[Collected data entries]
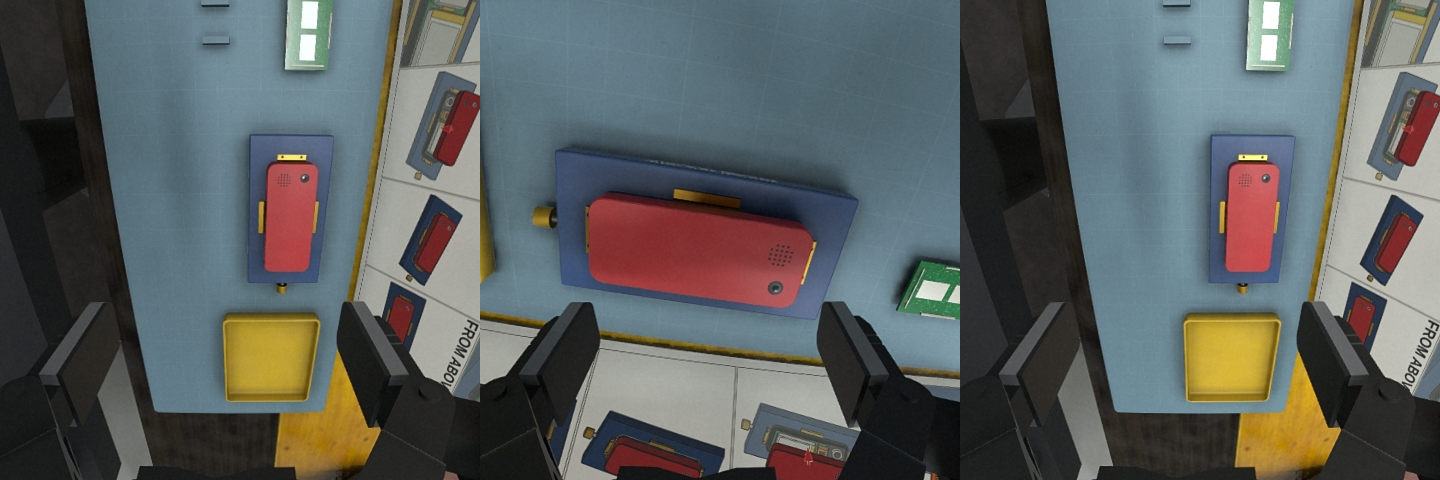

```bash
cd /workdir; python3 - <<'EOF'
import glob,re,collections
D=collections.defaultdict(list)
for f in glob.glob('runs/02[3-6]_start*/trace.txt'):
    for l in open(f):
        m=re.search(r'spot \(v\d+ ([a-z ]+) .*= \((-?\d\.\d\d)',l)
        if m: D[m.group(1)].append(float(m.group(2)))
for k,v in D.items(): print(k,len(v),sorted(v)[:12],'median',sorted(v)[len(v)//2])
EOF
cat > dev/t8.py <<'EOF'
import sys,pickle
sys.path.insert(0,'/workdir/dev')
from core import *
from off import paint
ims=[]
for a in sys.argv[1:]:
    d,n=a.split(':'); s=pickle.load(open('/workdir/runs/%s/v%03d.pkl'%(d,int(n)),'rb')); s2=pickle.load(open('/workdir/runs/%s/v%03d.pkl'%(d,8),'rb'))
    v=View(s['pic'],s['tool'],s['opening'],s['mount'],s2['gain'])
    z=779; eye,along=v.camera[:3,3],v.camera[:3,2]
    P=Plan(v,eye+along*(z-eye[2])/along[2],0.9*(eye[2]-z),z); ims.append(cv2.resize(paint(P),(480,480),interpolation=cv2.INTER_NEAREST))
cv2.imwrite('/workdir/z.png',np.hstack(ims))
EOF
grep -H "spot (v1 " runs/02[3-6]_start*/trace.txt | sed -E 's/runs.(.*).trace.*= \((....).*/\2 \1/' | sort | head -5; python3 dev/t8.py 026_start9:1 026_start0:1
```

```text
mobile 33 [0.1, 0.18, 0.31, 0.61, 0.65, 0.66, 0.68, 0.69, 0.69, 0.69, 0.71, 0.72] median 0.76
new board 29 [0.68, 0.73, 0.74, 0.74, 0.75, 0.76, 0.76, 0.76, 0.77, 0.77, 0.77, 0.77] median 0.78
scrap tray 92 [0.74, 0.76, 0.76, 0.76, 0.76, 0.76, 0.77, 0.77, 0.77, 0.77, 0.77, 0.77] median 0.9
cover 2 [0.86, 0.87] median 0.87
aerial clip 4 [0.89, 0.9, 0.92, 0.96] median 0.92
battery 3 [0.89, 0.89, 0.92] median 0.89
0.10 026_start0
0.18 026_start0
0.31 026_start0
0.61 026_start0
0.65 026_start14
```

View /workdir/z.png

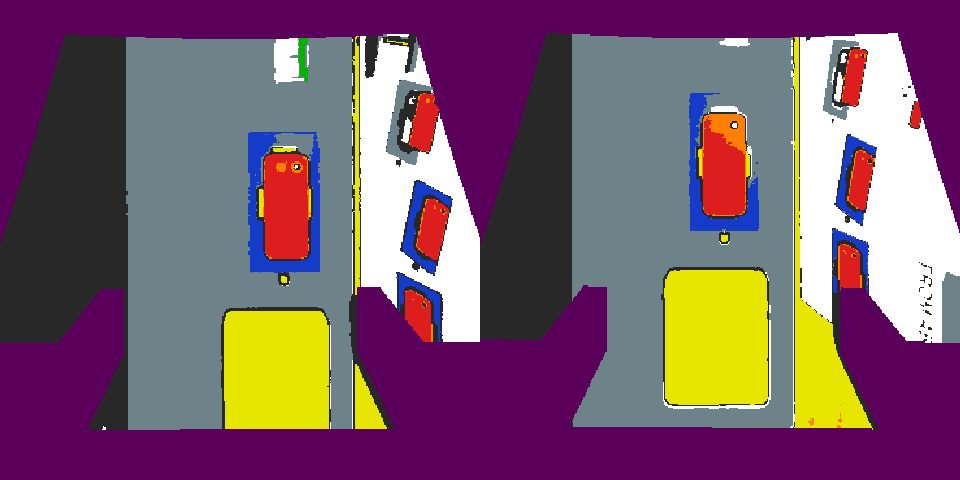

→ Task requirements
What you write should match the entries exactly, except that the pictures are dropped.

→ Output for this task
```bash
cd /workdir; python3 - <<'EOF'
import glob,re,collections
D=collections.defaultdict(list)
for f in glob.glob('runs/02[3-6]_start*/trace.txt'):
    for l in open(f):
        m=re.search(r'spot \(v\d+ ([a-z ]+) .*= \((-?\d\.\d\d)',l)
        if m: D[m.group(1)].append(float(m.group(2)))
for k,v in D.items(): print(k,len(v),sorted(v)[:12],'median',sorted(v)[len(v)//2])
EOF
cat > dev/t8.py <<'EOF'
import sys,pickle
sys.path.insert(0,'/workdir/dev')
from core import *
from off import paint
ims=[]
for a in sys.argv[1:]:
    d,n=a.split(':'); s=pickle.load(open('/workdir/runs/%s/v%03d.pkl'%(d,int(n)),'rb')); s2=pickle.load(open('/workdir/runs/%s/v%03d.pkl'%(d,8),'rb'))
    v=View(s['pic'],s['tool'],s['opening'],s['mount'],s2['gain'])
    z=779; eye,along=v.camera[:3,3],v.camera[:3,2]
    P=Plan(v,eye+along*(z-eye[2])/along[2],0.9*(eye[2]-z),z); ims.append(cv2.resize(paint(P),(480,480),interpolation=cv2.INTER_NEAREST))
cv2.imwrite('/workdir/z.png',np.hstack(ims))
EOF
grep -H "spot (v1 " runs/02[3-6]_start*/trace.txt | sed -E 's/runs.(.*).trace.*= \((....).*/\2 \1/' | sort | head -5; python3 dev/t8.py 026_start9:1 026_start0:1
```

```text
mobile 33 [0.1, 0.18, 0.31, 0.61, 0.65, 0.66, 0.68, 0.69, 0.69, 0.69, 0.71, 0.72] median 0.76
new board 29 [0.68, 0.73, 0.74, 0.74, 0.75, 0.76, 0.76, 0.76, 0.77, 0.77, 0.77, 0.77] median 0.78
scrap tray 92 [0.74, 0.76, 0.76, 0.76, 0.76, 0.76, 0.77, 0.77, 0.77, 0.77, 0.77, 0.77] median 0.9
cover 2 [0.86, 0.87] median 0.87
aerial clip 4 [0.89, 0.9, 0.92, 0.96] median 0.92
battery 3 [0.89, 0.89, 0.92] median 0.89
0.10 026_start0
0.18 026_start0
0.31 026_start0
0.61 026_start0
0.65 026_start14
```

View /workdir/z.png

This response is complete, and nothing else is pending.